Sushi Seki, various locations
No, we haven’t forgotten about you Brooklynites. In fact, if you’re a sushi-lover living in Park Slope, you’re actually in the best possible place for omakase that’s both affordable and amazing. Sushi Katsuei offers sushi omakase for $45 (nine pieces of sushi and a toro hand roll), which is a great deal considering the quality of the fish. Expect all the classics, including fatty tuna, beautiful yellow tail and king salmon, all skillfully seasoned to enhance the flavors. The spot has become so successful that they opened a second location in the West Village, but as with anything in Manhattan, it is more expensive ($57).
Sushi Katsuei, 210 7th Avenue, NY 11215; 357 6th Avenue, NY 10014
While this tiny hole in the wall might not look like much from the outside, the long line of regulars speaks for itself. You definitely don’t go to Tomoe Sushi for a romantic dinner, but you will definitely experience a different kind of romance with your sushi-sashimi combination ($35). Generous cuts of fish will blow you out of the water (jokes aside, it’s true), but just like any relationship, you will have to deal with some annoyances too: cash or AMEX-only, no reservations and a wait. Make sure to save room for dessert, too, because the banana tempura cannot be missed.

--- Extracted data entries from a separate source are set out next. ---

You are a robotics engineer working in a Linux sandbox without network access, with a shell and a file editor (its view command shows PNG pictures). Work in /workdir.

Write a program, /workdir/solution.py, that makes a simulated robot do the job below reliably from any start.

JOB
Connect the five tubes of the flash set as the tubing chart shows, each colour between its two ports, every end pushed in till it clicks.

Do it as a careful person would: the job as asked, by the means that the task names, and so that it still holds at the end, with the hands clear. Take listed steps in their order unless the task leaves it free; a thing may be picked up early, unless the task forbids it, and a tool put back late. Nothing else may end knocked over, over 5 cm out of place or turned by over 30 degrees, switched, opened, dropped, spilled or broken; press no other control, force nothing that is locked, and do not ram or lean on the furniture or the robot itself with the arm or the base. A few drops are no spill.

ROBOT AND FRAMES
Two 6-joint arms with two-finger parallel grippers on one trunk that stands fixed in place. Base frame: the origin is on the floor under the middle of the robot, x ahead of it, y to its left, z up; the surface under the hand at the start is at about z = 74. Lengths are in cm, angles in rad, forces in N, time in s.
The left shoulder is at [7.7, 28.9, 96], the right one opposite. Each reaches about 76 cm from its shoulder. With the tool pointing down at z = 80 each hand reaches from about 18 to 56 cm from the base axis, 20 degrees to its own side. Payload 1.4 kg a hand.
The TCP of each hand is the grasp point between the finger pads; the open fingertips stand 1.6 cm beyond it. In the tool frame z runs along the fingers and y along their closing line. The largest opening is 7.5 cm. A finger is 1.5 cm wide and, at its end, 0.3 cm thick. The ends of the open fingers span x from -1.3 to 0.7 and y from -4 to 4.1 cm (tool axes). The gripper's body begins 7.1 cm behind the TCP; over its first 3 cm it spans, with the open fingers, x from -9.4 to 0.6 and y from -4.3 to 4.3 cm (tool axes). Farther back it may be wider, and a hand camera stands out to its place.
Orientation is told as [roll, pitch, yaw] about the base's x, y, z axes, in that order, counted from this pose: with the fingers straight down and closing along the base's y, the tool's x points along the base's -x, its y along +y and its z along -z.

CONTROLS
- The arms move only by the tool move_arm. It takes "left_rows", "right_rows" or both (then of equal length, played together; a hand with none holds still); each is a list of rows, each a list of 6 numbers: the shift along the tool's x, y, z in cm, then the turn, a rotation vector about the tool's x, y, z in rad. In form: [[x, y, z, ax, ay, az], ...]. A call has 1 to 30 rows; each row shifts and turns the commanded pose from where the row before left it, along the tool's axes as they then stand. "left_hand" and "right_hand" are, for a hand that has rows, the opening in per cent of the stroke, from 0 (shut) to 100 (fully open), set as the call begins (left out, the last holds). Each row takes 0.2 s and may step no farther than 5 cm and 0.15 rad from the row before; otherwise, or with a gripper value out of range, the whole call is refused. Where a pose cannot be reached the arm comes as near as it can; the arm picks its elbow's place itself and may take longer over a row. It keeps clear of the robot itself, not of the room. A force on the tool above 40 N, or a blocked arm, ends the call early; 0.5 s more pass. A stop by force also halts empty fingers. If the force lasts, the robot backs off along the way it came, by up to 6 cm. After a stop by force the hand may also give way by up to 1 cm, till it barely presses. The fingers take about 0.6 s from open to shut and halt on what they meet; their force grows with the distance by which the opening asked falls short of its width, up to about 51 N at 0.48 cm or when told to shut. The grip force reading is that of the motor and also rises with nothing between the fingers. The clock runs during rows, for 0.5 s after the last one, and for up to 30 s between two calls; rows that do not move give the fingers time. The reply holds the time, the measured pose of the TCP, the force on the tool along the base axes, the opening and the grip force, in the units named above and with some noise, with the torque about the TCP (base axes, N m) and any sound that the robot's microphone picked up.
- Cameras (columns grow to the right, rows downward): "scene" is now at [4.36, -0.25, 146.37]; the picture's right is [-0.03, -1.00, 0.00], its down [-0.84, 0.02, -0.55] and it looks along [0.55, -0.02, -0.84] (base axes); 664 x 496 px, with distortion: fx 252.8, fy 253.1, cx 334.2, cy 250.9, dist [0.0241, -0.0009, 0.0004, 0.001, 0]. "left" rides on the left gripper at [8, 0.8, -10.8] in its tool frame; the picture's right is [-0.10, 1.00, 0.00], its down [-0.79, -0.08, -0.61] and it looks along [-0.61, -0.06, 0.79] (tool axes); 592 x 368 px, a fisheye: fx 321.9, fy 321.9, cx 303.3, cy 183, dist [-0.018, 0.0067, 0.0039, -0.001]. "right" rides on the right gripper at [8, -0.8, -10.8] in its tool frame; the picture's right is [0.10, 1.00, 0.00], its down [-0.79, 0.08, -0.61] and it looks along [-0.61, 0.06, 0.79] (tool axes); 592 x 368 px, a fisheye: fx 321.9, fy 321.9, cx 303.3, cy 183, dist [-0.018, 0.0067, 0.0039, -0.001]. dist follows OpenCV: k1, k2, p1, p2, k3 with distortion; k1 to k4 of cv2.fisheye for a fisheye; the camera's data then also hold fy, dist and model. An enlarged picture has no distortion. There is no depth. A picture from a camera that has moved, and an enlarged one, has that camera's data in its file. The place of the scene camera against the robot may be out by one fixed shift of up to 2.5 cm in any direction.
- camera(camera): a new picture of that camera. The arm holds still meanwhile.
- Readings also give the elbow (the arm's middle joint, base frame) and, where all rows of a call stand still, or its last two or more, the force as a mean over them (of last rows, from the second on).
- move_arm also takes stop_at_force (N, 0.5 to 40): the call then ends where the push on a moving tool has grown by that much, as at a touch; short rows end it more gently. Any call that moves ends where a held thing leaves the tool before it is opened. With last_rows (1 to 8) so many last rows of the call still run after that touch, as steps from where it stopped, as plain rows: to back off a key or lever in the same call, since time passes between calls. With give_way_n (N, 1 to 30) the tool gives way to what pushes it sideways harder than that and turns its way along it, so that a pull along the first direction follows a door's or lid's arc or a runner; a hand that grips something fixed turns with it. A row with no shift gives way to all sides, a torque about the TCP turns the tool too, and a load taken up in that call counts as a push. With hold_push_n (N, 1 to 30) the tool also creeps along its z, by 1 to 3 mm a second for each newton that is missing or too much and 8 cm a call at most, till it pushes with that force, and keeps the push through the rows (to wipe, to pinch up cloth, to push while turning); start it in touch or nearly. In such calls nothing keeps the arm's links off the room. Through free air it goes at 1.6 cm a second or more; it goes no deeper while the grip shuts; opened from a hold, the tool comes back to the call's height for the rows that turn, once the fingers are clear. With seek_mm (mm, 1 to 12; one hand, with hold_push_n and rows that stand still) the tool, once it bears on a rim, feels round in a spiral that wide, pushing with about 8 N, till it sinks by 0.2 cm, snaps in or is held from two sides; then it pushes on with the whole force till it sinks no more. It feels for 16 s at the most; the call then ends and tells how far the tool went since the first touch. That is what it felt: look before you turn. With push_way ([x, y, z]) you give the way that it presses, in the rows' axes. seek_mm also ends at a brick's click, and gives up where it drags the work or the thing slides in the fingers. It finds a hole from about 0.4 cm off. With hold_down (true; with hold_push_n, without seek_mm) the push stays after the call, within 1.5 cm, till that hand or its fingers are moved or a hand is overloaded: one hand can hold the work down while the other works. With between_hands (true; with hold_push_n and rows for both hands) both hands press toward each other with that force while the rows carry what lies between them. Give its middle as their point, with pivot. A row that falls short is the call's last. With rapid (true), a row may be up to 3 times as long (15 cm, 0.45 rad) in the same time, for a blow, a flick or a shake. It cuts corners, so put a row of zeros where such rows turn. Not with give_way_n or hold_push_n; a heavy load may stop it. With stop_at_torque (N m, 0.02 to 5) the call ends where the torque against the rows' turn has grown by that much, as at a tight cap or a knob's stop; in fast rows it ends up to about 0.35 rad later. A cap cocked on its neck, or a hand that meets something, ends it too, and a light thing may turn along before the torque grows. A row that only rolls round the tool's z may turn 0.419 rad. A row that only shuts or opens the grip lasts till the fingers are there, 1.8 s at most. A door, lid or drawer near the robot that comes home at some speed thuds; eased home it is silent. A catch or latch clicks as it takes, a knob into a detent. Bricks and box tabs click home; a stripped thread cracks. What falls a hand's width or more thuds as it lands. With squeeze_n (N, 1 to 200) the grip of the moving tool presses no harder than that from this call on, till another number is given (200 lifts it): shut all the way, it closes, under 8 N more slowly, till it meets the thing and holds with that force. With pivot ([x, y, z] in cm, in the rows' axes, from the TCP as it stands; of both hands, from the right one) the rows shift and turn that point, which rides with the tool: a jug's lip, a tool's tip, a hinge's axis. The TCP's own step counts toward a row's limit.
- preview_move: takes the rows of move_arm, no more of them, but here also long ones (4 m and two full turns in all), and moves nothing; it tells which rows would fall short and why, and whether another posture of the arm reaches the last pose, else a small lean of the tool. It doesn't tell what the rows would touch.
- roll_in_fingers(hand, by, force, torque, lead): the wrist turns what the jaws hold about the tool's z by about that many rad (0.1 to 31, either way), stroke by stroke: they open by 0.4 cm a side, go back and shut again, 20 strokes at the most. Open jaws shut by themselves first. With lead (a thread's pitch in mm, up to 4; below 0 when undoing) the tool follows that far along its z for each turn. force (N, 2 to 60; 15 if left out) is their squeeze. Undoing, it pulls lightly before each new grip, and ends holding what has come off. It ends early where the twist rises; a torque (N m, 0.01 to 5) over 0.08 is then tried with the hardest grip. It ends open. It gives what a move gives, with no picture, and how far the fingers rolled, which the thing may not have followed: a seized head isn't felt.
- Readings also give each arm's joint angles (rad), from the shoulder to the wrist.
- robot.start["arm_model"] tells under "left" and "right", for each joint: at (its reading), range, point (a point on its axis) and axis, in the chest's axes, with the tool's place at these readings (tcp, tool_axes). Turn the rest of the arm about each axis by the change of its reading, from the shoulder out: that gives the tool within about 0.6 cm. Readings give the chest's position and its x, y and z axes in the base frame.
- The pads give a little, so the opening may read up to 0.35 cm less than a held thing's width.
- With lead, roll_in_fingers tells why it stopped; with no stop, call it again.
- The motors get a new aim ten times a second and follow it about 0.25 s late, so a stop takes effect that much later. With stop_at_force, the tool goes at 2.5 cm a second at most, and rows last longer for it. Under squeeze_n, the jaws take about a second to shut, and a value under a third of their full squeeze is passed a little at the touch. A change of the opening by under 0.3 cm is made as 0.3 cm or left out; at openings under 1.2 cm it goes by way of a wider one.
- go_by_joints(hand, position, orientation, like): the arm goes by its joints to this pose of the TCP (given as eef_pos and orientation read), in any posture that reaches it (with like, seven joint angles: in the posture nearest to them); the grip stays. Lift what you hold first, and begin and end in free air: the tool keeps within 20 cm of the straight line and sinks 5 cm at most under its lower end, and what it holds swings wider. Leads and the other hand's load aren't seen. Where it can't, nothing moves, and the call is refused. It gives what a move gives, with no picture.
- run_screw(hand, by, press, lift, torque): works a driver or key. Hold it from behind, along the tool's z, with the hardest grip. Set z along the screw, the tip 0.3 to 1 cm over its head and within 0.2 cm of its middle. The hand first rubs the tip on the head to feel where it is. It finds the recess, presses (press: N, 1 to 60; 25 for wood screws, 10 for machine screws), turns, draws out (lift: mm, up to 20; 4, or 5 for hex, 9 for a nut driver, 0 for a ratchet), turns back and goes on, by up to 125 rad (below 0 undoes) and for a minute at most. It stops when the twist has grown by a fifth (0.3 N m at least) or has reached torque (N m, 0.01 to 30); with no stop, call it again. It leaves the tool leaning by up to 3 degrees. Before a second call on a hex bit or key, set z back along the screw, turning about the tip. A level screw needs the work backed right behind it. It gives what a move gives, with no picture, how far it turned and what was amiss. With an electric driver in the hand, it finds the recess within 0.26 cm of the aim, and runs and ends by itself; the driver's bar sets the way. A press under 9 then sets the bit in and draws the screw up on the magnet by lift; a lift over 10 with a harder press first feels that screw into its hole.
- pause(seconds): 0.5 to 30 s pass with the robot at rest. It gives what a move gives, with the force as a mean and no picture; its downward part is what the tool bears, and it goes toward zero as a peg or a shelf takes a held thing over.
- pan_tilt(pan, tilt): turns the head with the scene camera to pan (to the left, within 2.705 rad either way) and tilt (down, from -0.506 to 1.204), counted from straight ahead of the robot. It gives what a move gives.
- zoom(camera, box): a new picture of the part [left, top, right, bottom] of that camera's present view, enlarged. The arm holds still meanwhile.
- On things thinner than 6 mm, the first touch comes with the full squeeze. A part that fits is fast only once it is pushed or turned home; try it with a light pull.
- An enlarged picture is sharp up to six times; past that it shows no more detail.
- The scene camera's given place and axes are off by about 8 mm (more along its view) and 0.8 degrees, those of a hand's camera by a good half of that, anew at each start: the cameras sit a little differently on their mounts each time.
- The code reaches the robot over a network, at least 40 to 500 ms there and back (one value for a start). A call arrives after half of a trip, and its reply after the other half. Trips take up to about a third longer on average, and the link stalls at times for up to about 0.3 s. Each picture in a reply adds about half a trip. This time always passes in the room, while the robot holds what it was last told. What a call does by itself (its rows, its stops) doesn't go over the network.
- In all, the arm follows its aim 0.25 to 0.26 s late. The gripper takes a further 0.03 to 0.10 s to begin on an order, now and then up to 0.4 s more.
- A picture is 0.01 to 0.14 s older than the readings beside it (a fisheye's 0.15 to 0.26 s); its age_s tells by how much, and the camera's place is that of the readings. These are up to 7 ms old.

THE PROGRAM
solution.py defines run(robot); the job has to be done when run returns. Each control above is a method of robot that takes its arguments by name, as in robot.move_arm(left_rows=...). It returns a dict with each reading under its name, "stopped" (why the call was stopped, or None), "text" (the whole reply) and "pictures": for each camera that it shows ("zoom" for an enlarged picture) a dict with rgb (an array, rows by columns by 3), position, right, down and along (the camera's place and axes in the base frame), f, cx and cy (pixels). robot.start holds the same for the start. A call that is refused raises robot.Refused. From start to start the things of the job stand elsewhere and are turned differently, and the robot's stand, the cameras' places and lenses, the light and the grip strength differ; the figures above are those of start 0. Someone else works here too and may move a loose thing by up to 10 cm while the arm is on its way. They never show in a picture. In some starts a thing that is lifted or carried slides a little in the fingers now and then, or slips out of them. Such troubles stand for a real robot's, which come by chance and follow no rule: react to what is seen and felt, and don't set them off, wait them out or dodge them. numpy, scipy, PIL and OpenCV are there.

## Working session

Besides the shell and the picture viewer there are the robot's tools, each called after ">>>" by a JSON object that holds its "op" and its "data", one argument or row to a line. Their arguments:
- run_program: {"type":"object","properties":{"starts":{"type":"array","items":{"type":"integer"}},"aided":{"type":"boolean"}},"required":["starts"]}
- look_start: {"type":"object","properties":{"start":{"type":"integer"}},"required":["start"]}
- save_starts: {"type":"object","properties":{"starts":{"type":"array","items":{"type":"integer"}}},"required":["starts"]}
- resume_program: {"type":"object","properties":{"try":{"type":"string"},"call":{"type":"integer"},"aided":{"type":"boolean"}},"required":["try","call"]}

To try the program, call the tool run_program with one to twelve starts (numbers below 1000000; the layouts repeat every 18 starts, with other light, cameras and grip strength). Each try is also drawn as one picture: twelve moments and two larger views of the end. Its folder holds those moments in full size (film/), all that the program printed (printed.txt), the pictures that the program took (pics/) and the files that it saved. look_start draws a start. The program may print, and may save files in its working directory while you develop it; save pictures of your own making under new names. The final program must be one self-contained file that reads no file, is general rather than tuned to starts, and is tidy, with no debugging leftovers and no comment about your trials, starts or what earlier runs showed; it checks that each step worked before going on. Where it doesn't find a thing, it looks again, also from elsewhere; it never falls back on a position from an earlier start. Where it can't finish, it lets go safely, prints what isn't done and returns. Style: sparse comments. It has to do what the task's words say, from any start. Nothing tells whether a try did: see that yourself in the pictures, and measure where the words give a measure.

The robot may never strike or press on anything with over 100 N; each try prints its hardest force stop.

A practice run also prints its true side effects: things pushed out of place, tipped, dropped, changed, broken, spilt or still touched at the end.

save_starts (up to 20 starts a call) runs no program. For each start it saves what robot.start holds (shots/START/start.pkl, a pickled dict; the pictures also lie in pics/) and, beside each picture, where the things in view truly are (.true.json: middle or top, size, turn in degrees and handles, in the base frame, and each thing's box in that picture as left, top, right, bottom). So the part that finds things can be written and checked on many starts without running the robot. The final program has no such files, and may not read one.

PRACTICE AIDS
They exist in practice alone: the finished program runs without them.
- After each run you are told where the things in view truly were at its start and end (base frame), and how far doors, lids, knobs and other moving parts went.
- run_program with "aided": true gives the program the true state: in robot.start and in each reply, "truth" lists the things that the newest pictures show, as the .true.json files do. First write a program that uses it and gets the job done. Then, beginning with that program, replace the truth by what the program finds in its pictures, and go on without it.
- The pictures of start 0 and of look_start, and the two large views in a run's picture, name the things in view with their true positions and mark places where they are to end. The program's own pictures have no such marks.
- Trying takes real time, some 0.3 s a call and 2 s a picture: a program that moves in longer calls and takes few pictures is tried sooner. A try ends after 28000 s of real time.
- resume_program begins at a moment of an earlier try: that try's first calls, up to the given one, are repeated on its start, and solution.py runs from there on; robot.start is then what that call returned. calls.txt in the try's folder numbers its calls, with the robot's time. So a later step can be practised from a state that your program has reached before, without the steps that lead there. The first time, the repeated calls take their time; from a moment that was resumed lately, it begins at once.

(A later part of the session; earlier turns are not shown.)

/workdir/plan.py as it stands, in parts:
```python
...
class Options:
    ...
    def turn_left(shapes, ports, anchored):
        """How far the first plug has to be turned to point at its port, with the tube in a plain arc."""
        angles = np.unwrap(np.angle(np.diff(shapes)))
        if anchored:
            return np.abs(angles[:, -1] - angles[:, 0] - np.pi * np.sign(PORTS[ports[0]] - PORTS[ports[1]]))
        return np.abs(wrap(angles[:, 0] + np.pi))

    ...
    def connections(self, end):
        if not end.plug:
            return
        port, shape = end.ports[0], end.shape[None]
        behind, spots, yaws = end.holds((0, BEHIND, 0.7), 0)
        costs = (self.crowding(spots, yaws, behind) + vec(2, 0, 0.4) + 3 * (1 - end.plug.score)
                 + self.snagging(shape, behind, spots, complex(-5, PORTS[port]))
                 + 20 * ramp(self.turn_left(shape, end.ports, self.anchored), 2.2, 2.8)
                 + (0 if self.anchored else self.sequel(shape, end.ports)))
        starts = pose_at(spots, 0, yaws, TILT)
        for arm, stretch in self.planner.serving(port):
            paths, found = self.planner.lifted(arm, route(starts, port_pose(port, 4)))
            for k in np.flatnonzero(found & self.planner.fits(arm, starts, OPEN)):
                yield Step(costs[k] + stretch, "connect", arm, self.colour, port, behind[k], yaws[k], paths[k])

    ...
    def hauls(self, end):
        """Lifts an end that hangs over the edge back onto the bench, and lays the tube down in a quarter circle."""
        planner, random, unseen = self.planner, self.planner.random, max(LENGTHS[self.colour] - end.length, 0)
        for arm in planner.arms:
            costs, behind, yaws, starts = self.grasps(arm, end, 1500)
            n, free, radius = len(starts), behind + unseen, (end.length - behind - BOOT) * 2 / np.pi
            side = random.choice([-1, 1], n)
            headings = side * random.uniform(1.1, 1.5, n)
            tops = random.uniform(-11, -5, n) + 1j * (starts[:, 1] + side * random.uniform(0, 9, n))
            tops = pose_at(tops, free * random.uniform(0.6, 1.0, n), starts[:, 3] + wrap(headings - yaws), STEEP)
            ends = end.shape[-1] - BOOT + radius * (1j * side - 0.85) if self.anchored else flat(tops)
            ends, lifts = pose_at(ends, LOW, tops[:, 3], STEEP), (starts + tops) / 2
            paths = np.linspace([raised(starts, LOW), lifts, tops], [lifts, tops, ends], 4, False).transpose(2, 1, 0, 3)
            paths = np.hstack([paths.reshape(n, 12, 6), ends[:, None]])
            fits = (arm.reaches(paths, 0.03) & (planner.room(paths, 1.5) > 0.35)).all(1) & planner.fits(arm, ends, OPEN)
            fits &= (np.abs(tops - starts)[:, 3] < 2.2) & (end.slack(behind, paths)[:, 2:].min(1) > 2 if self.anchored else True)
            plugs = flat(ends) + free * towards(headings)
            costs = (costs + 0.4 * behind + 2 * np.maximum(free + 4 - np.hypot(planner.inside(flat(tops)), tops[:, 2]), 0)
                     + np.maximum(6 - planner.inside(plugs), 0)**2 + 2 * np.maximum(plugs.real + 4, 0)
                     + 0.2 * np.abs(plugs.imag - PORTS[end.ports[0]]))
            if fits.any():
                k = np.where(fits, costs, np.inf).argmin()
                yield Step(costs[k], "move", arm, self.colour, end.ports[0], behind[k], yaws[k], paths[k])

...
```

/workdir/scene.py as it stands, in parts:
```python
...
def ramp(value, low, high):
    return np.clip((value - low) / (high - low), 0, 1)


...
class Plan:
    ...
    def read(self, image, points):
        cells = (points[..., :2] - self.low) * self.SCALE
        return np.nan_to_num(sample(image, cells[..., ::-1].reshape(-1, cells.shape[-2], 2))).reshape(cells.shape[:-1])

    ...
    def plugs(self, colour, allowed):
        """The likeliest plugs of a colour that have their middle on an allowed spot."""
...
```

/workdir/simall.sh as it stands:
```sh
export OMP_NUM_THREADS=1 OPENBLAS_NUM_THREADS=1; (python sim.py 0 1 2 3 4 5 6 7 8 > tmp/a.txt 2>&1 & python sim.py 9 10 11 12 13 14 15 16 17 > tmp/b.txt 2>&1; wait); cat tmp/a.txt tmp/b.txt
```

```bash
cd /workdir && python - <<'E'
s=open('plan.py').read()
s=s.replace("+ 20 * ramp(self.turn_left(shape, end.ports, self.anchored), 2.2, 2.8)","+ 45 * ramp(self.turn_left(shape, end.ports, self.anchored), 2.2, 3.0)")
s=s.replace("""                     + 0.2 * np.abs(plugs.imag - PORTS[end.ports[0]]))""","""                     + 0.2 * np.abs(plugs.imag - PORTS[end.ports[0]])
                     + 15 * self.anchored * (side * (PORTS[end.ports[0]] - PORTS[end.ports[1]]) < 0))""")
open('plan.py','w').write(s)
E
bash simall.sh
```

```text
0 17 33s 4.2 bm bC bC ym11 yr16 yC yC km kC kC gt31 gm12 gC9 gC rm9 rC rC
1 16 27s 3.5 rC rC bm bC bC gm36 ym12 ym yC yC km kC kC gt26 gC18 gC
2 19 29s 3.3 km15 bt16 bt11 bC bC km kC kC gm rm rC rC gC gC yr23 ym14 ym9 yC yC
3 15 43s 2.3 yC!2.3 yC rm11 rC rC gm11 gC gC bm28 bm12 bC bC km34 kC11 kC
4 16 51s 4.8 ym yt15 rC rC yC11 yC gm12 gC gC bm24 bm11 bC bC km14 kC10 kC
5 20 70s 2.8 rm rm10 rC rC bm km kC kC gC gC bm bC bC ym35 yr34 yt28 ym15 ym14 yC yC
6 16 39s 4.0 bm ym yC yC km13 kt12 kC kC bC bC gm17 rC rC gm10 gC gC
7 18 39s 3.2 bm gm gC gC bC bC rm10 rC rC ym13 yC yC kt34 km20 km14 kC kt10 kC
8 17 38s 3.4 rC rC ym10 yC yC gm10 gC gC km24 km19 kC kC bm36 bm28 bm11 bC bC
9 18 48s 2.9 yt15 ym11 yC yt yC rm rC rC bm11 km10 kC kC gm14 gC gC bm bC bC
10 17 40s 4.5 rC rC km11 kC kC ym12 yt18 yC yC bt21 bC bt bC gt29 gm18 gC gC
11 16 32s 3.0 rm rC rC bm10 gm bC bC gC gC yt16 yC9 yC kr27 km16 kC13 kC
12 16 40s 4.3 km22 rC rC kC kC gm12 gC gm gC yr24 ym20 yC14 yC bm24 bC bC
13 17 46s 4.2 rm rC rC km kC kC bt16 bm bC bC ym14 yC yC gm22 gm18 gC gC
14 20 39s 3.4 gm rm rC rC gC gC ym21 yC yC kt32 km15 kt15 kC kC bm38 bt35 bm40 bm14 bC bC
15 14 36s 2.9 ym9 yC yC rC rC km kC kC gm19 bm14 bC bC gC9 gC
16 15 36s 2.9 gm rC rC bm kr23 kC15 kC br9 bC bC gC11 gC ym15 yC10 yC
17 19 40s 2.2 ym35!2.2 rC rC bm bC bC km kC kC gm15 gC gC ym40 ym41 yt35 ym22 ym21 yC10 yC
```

Tomoe Sushi, 172 Thompson Street, NY 10012
While the sushi omakase at Sushi Dojo isn’t super cheap ($90 for 15 pieces + a handroll), the inventive sushi creations are worth every penny. Think seared tuna sprinkled with gold flakes, scallops under a coat of truffle foam and fluke drizzled in chili oil. Make sure to call ahead for a reservation at the bar, because you will want to see the chefs in action.